Timon Gehr via Digitalmars-d
digitalmars-d at puremagic.com
Sat Jul 9 15:20:22 PDT 2016
On 09.07.2016 06:39, Andrew Godfrey wrote:
> On Friday, 8 July 2016 at 21:23:24 UTC, Timon Gehr wrote:
>> On 08.07.2016 04:25, Andrew Godfrey wrote:
>>>
>>> Another example is "return" used for monads in eg Haskell - even if it
>>> only has one meaning in Haskell, it is too mixed up with a different
>>> meaning in other common languages. D's "static if" - which is a killer
>>> feature if I ignore the keyword - gives me a similar feeling (though
>>> it's much less egregious than "return" in monads).
>>
>> 'return' in Haskell is perfectly fine.
>
> This (long) talk does a good job of explaining the problem with using
> the name 'return' in monads.
>
> https://www.infoq.com/presentations/functional-pros-cons#downloadPdf
> ...
The reason you linked to this (long) talk instead of a more digestible
source is that the presenter manages to bring across his flawed
argumentation in a way that is charismatic enough to fool a biased
audience.
It's a reasonable name. 'return' creates a computation that returns the
given value. This is a different corner in language design space, why
should C constrain Haskell's design in any way?
> Others have said it shorter.
Thanks for providing the links to that material.
> I took this example because it crosses
> languages.
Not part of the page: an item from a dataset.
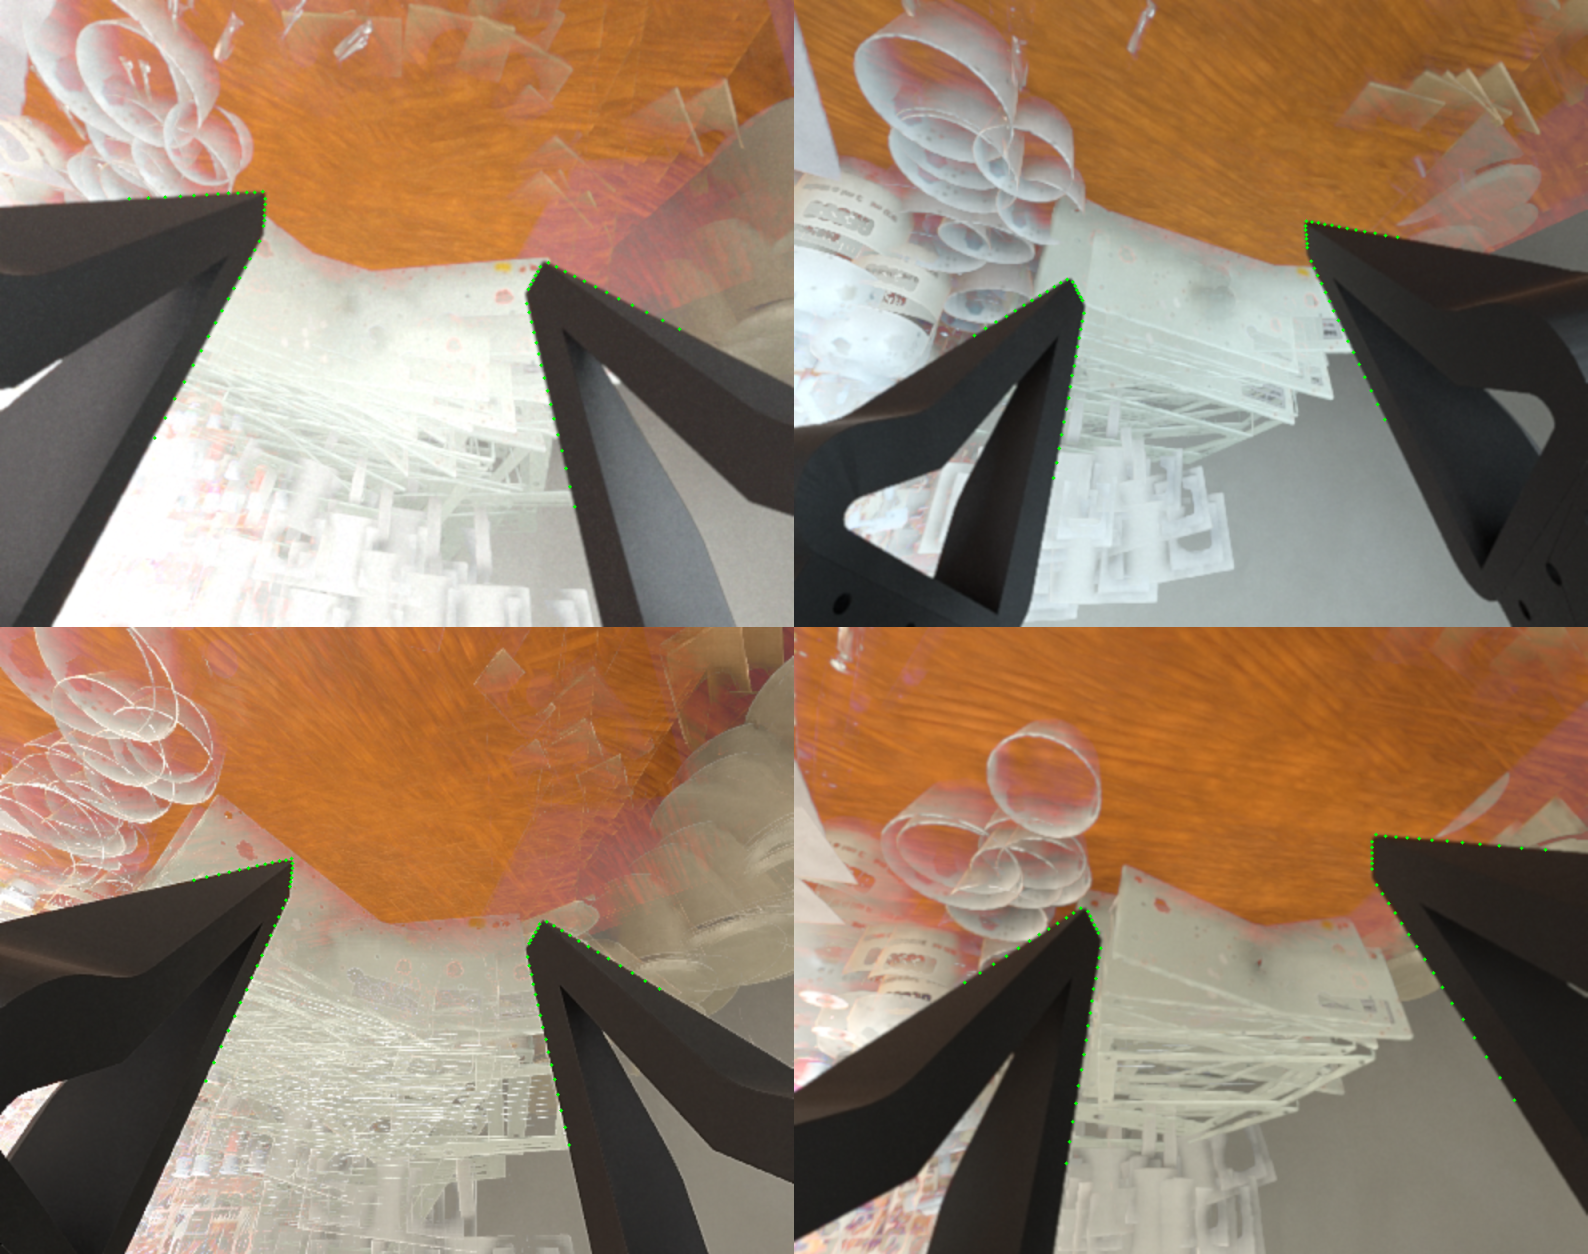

Of course we can't avoid clashing with other languages, there
> are only so many keywords to use. But there's definitely a principle
> here worth considering, that is if you care about D adoption.
> ...
I was complaining about the cheap shot at Haskell. This has become way
too fashionable.
> C# vs C++ have an example of a keyword clash too ("volatile" I think?)
>
That's a better example.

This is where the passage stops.